Depuis combien d’années n’avons-nous pas parlé ? Te souviens-tu de la dernière fois où nous nous sommes assis dans la cuisine avec une tasse de thé ? Te rappelles-tu quand tes enfants ont quitté la maison ? Il y a bien longtemps que notre maison est divisée en deux comme l’est la ville. Nous ne vivons pas ensemble, nous nous partageons le même toit. Parfois les soirs d’été, je regarde par la fenêtre de la cuisine, je vois le feu crépusculaire sur l’arête des collines .C’est si beau que cela me donne la force de tenir un jour de plus. Le soleil se couche sur Belfast et c’est encore une journée sans John, Sean et Paddy. Y penses-tu encore à notre fils tombé sous les balles du RUC au coin de Sandy Row ? L’as-tu au moins une fois pleuré cet enfant qui voyait en toi un héros de la résistance ? Un héros ! Tes seules batailles tu les as menées dans la chaleur collante et crasseuse de chez Murphy. Un héros qui chante fort la fière Irlande avec ses compagnons d’ivrognerie, qui bat sa femme mais qui baisse les yeux quand il croise un soldat ! Tu n’es pas digne d’être irlandais. Nous avons perdu John parce qu’il voulait que tu sois fier de lui, les deux autres sont partis parce qu’ils avaient honte de toi !

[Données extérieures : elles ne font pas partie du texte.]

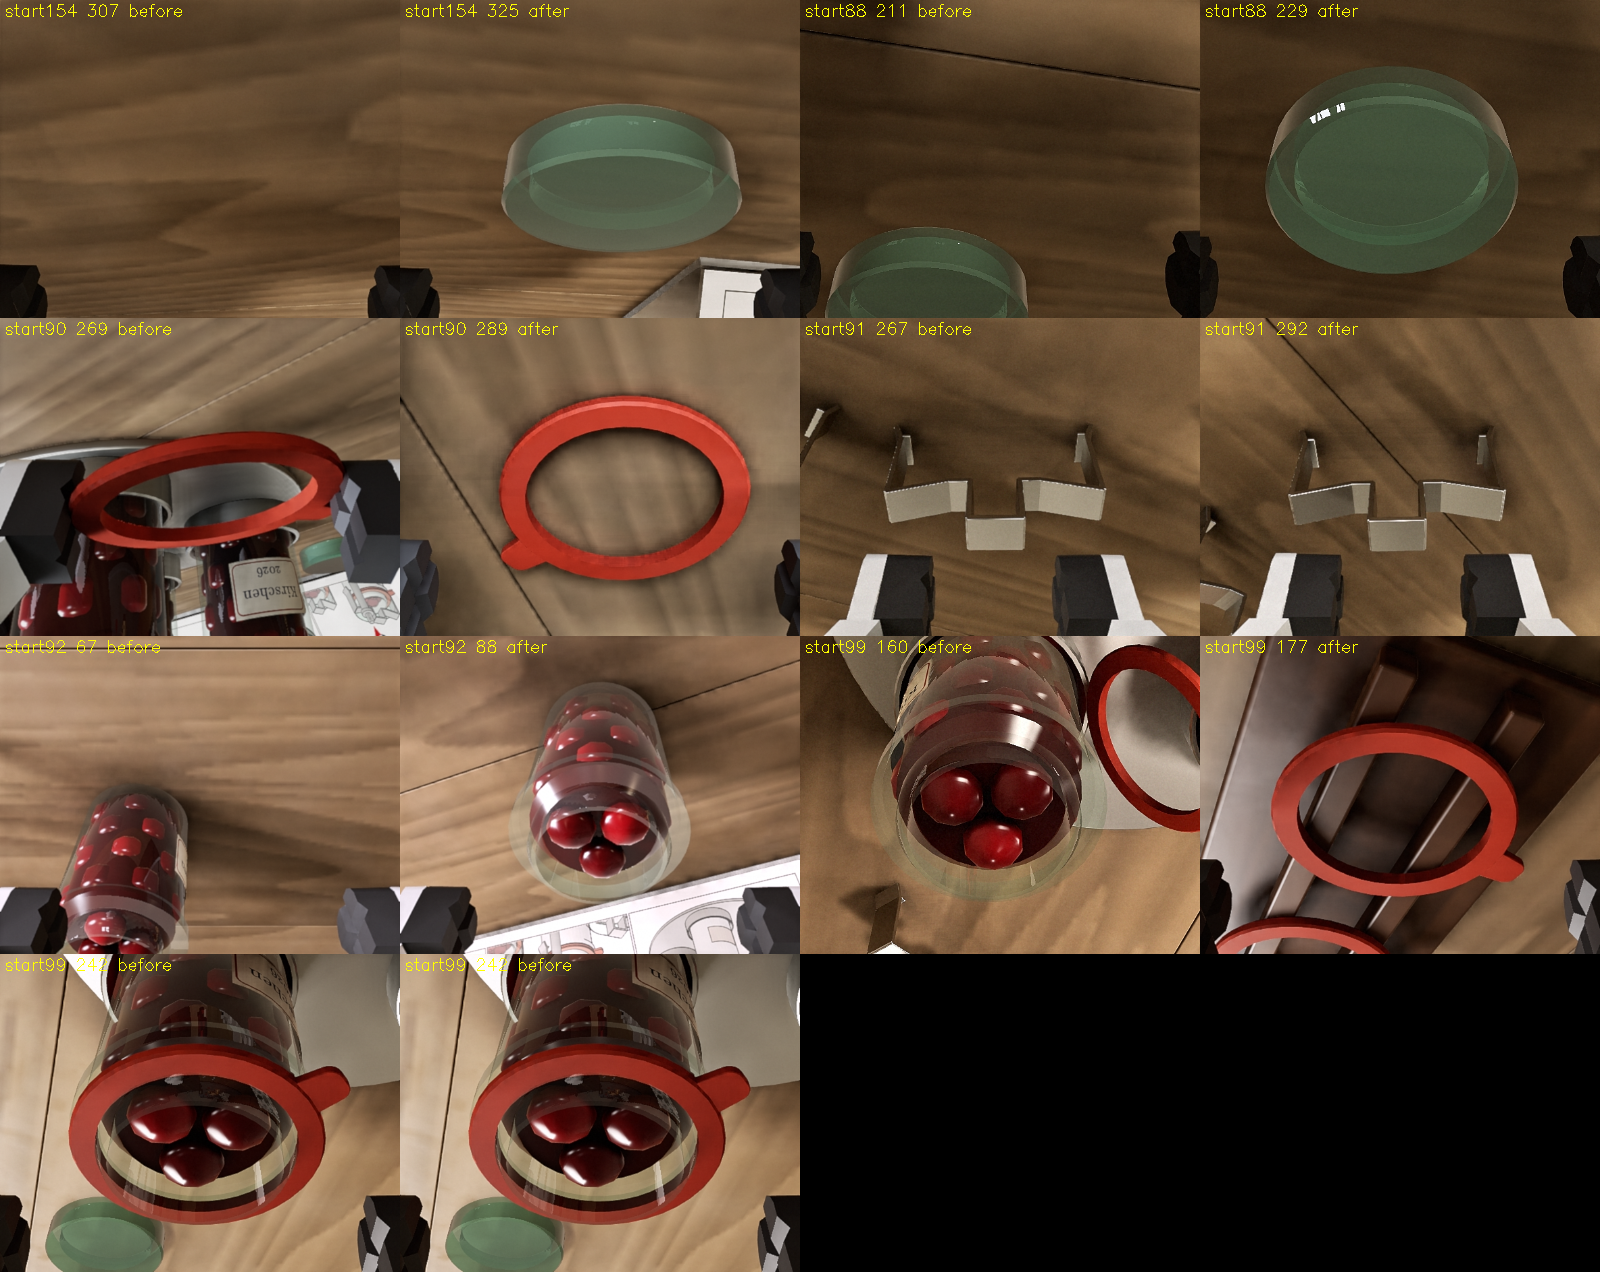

Je me souviens quand ils étaient petits, quand ils jouaient à la guerre avec des bouts de bois dans la rue comme tous les enfants de McDonnell Street. Les enfants jouaient, les femmes parlaient sur le trottoir jusqu’à l’arrivée des hommes qui rentraient du chantier naval. Les « Troubles » grondaient mais nous ressemblions tous encore à des familles. Les femmes soutenaient les épouses et les mères de prisonniers, consolaient les veuves. Les maris avaient encore du travail. Le samedi soir toute la rue se retrouvait au pub pour boire une pinte ou deux et chanter Le Chant du soldat avant de rentrer. La semaine les femmes n’y allaient pas, il fallait s’occuper des enfants et se préparer au retour d’un mari invariablement saoul et violent. L’histoire se répétait d’une maison à l’autre comme un écho. Notre silence de femmes humiliées était notre seul soutien et notre dernière trace de dignité.
La rue est toujours la même, nous avons encore tous les mêmes maisons en brique, un salon devant, une cuisine derrière, un escalier, deux chambres à l’étage, un bout de cour entre deux palissades en bois. Quelle que soit la maison dans laquelle on rentre, on se croit chez soi. Les enfants ont grandit, ils sont partis, Dieu les protège ! Restent les survivants, les mères abandonnées, les pères haineux et parmi eux les fantômes. Des hordes de fantômes auxquels on se heurte à chaque coin de rue, ceux qui sont tombés pour venger un père, un frère et qui croyaient encore à la liberté. Les combats cessent, les chefs signent des traités, toutes les milices déposent les armes mais personne ne dépose sa rancœur.
Je ne crois pas avoir jamais eu de colère contre toi, juste du mépris et de la pitié. Maintenant que nous arrivons au crépuscule de notre vie, je peux bien te dire que tu ne mérites que mon indifférence. J’ai mis au monde tes enfants, je les ai élevés comme j’ai pu, j’ai supporté ta brutalité jusque dans mon lit, j’ai lavé ta crasse et nourri ton corps. Je n’en ferai pas davantage.
Avant que la nuit envahisse totalement mon âme, tant qu’il me reste quelques rayons de lumière rousse comme celle si belle que je regarde depuis la fenêtre de la cuisine, je m’en vais. Rassure-toi, je pars les mains vides. Les seuls trésors de cette maison sont déjà partis. Je vais les rejoindre. Je sais que tu ne viendras pas me chercher à Dublin, tu as bien trop peur de tes fils. Je te laisse ta maison, tes fantômes, tes chants patriotiques, ta lâcheté et ta haine. Fais-en bon usage avant que la nuit ne s’abatte définitivement sur ce qu’il reste de toi.